No primeiro bloco da canção, temos uma sequência de perguntas. A letra não propõe respostas, ela se fixa na dúvida como modo de expressão. “Quem sou eu quando a voz da censura é calada?” é uma pergunta que coloca a liberdade como desafio e não como solução. O sujeito se descobre diante de si mesmo e, ao invés de redenção, encontra confusão: “Onde está Deus? / Quando eu volto a mim mesmo, me assusto”.
Essa tensão entre o que se esconde e o que emerge aparece com força na segunda parte, onde se pode brincar de ser outro, mascarar-se para sobreviver socialmente. Mas quando o personagem sai de cena, sobra o “covarde que eu sou, além da embalagem”, imagem contundente que questiona o conforto das “personas” que criamos. É como se o cantor retirasse a fantasia e se visse não como herói, mas como alguém frágil, talvez fraco, mas real.

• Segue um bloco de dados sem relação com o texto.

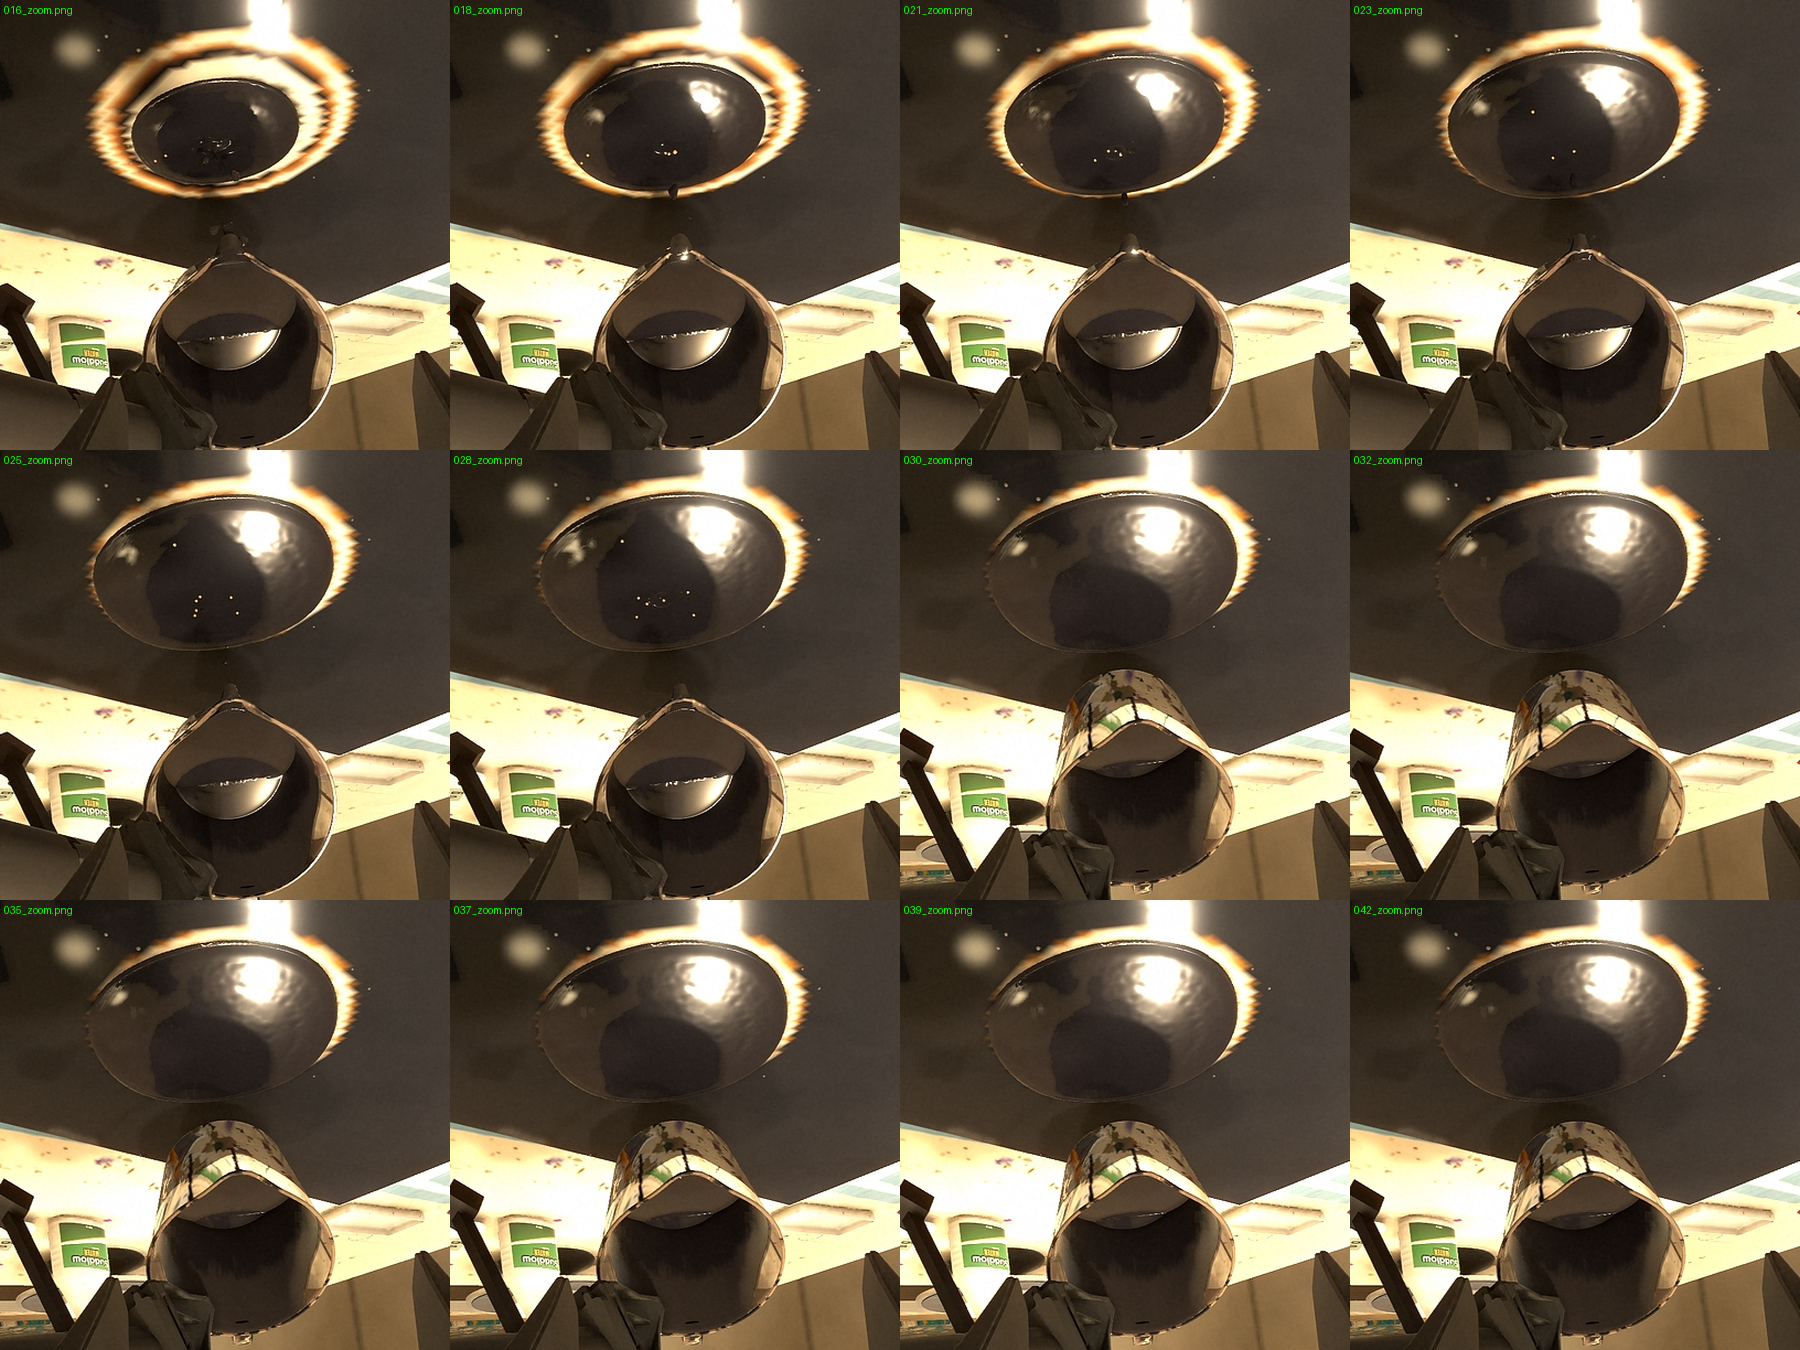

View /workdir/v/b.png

No clímax lírico, surge uma escolha: entre o vazio existencial ou “ser a morada do Eu sou”, referência clara ao nome divino na tradição bíblica (Êxodo 3:14). Aqui, Queiroga insinua que a identidade mais profunda talvez não esteja em nós mesmos, mas em acolher algo maior. Trata-se de uma entrega que, paradoxalmente, pode ser o único caminho possível para se encontrar.

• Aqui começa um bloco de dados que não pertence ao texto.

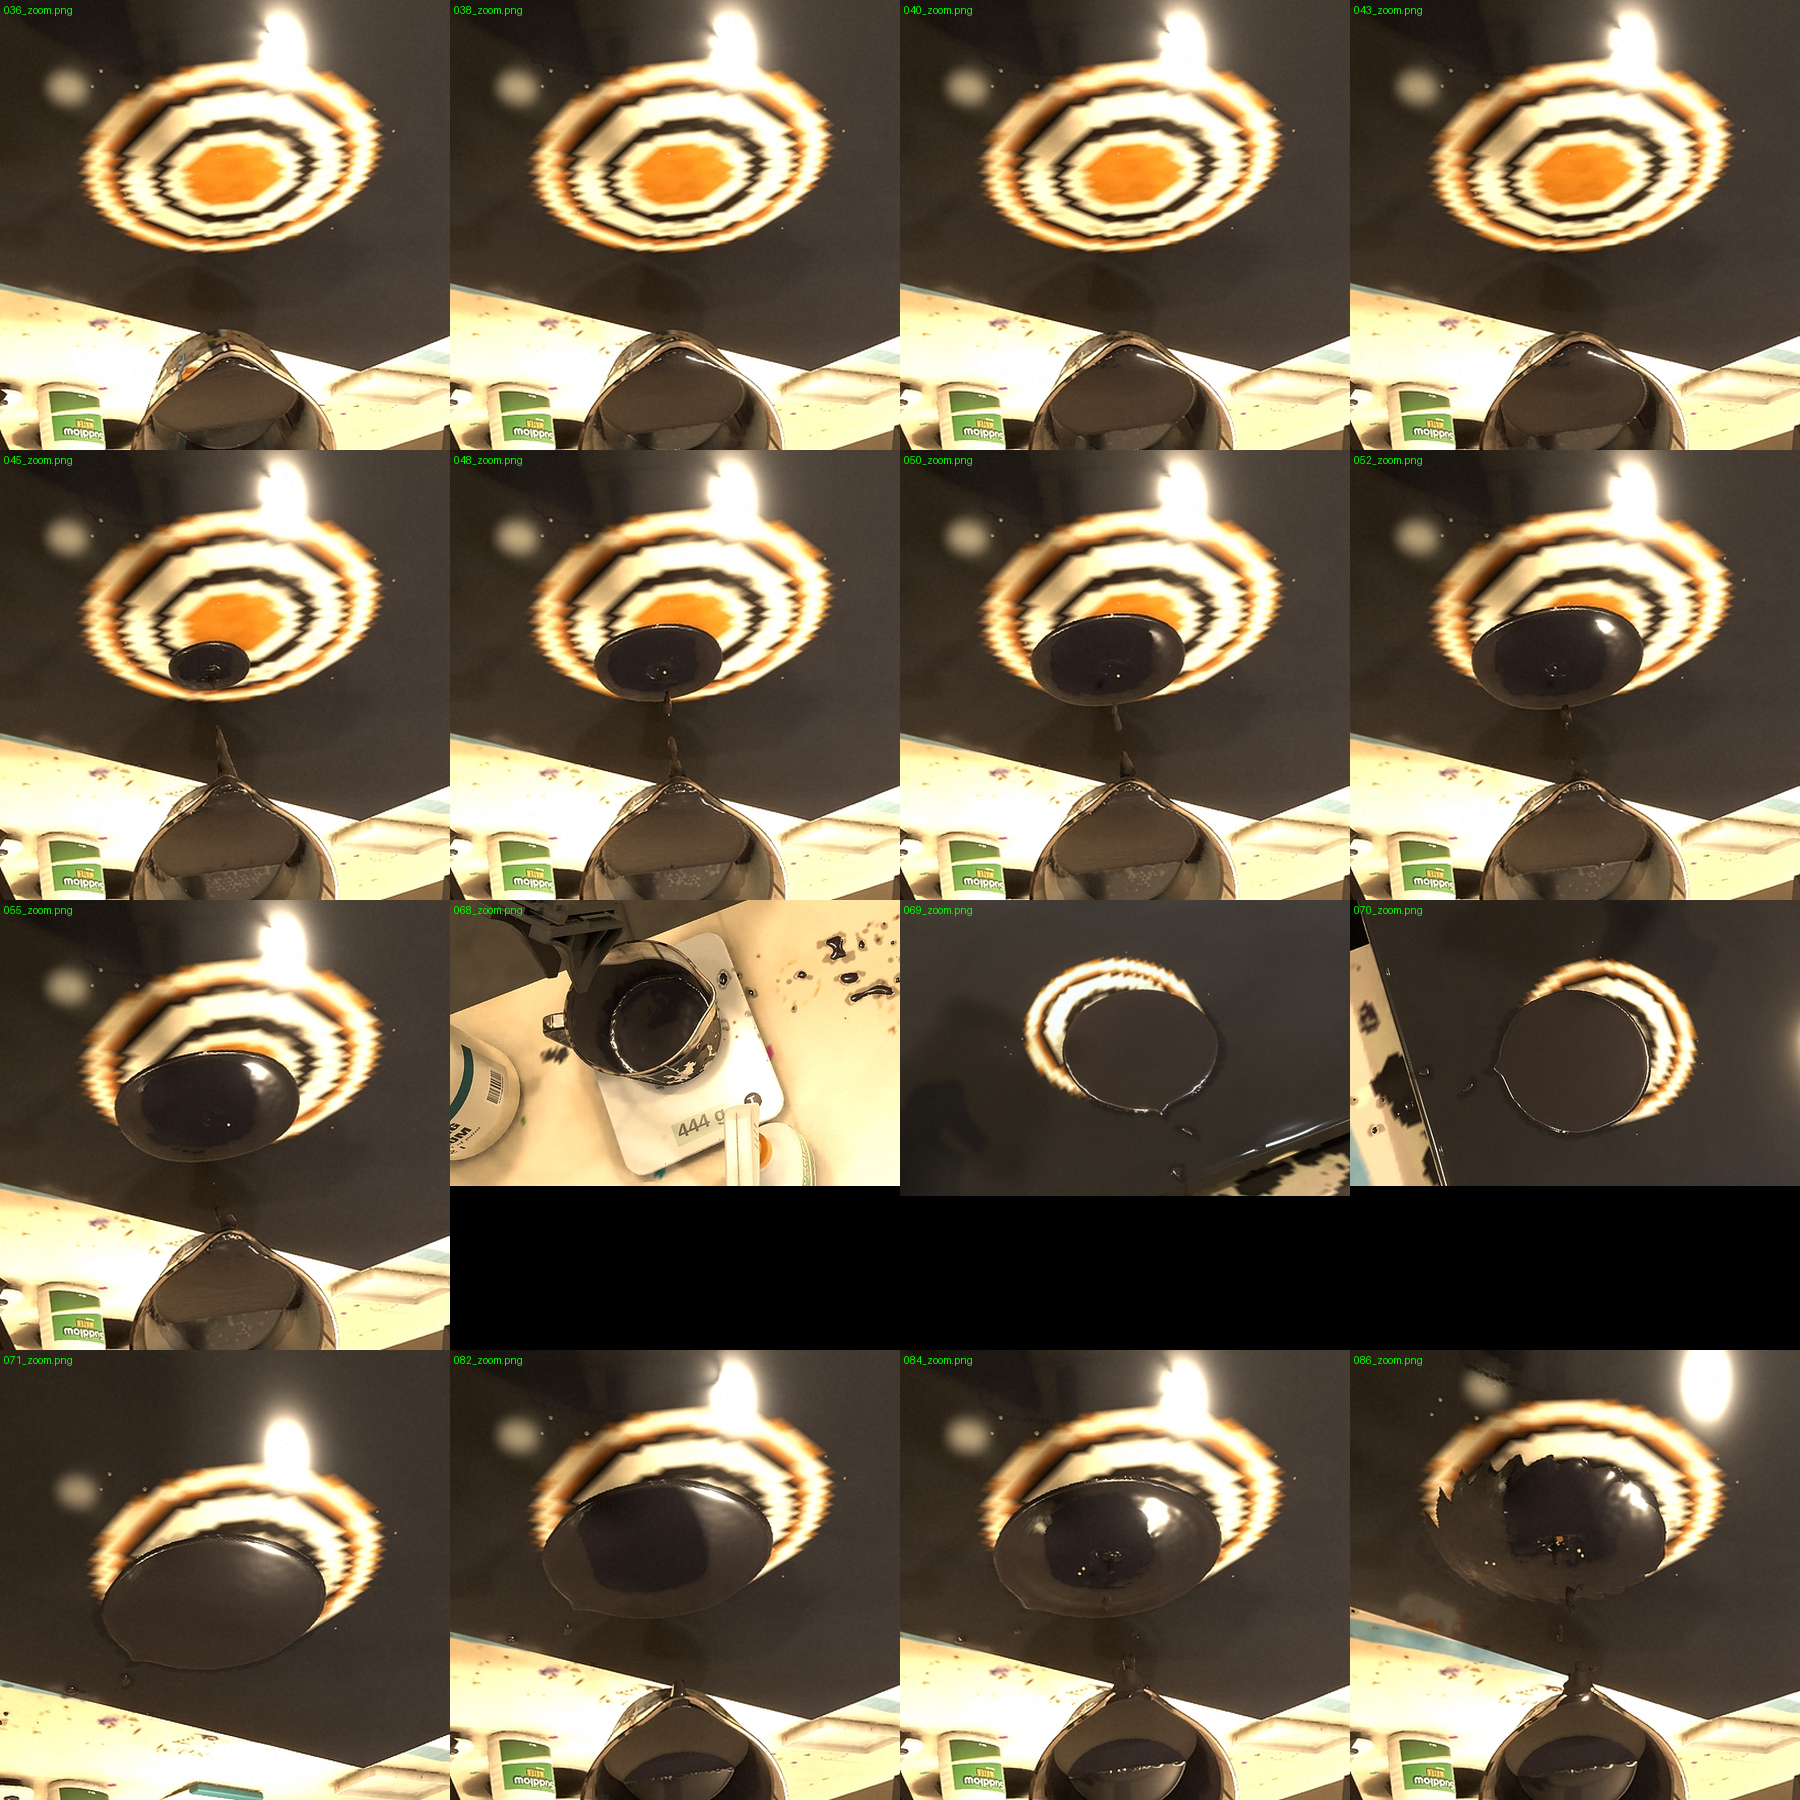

“Quem Sou Eu?” não é uma música para se ouvir apressadamente e ela também não proporciona refrões fáceis, muito menos soluções prontas. É uma canção que propõe espelhos e, como tais, pode desconcertar. Afinal, quem de nós não hesita diante da própria imagem quando a luz se apaga?
Assista ao clipe:

João Paulo Silva, nascido em Barueri/SP e bacharel em Letras pela Universidade Estácio de Sá, pós-graduado em Revisão de Texto e em Linguística e Análise do Discurso. Contato: [email protected]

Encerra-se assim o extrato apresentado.